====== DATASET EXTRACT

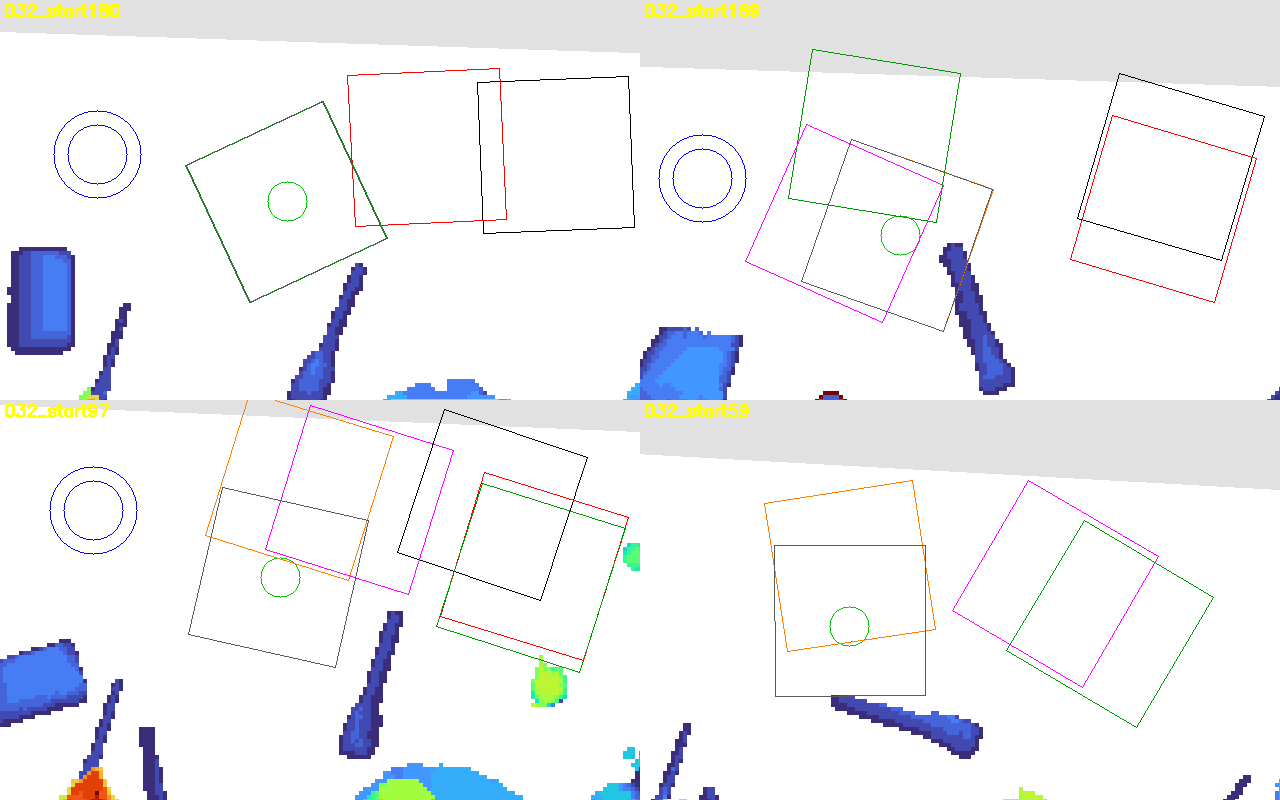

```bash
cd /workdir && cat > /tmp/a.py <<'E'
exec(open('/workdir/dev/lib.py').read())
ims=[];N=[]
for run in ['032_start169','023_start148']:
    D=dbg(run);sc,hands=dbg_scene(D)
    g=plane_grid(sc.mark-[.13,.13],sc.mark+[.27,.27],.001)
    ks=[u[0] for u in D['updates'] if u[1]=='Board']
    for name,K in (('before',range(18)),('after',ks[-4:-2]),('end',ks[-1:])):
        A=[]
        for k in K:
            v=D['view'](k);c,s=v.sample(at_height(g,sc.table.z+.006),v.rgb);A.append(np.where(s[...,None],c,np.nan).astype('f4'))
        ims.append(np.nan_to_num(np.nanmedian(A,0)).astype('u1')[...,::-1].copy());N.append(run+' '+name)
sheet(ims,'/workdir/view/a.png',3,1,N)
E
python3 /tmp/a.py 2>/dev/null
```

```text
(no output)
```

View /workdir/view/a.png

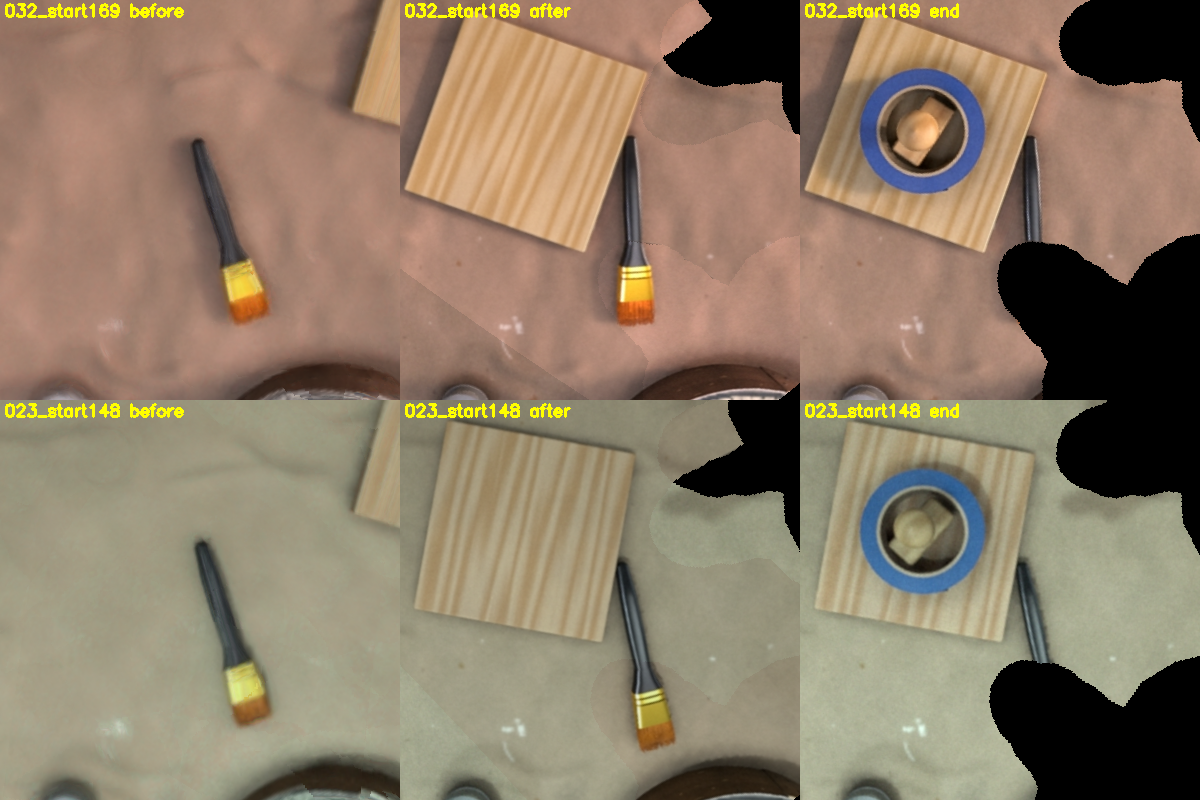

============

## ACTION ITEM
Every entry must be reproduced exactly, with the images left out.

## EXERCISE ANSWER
```bash
cd /workdir && cat > /tmp/a.py <<'E'
exec(open('/workdir/dev/lib.py').read())
ims=[];N=[]
for run in ['032_start169','023_start148']:
    D=dbg(run);sc,hands=dbg_scene(D)
    g=plane_grid(sc.mark-[.13,.13],sc.mark+[.27,.27],.001)
    ks=[u[0] for u in D['updates'] if u[1]=='Board']
    for name,K in (('before',range(18)),('after',ks[-4:-2]),('end',ks[-1:])):
        A=[]
        for k in K:
            v=D['view'](k);c,s=v.sample(at_height(g,sc.table.z+.006),v.rgb);A.append(np.where(s[...,None],c,np.nan).astype('f4'))
        ims.append(np.nan_to_num(np.nanmedian(A,0)).astype('u1')[...,::-1].copy());N.append(run+' '+name)
sheet(ims,'/workdir/view/a.png',3,1,N)
E
python3 /tmp/a.py 2>/dev/null
```

```text
(no output)
```

View /workdir/view/a.png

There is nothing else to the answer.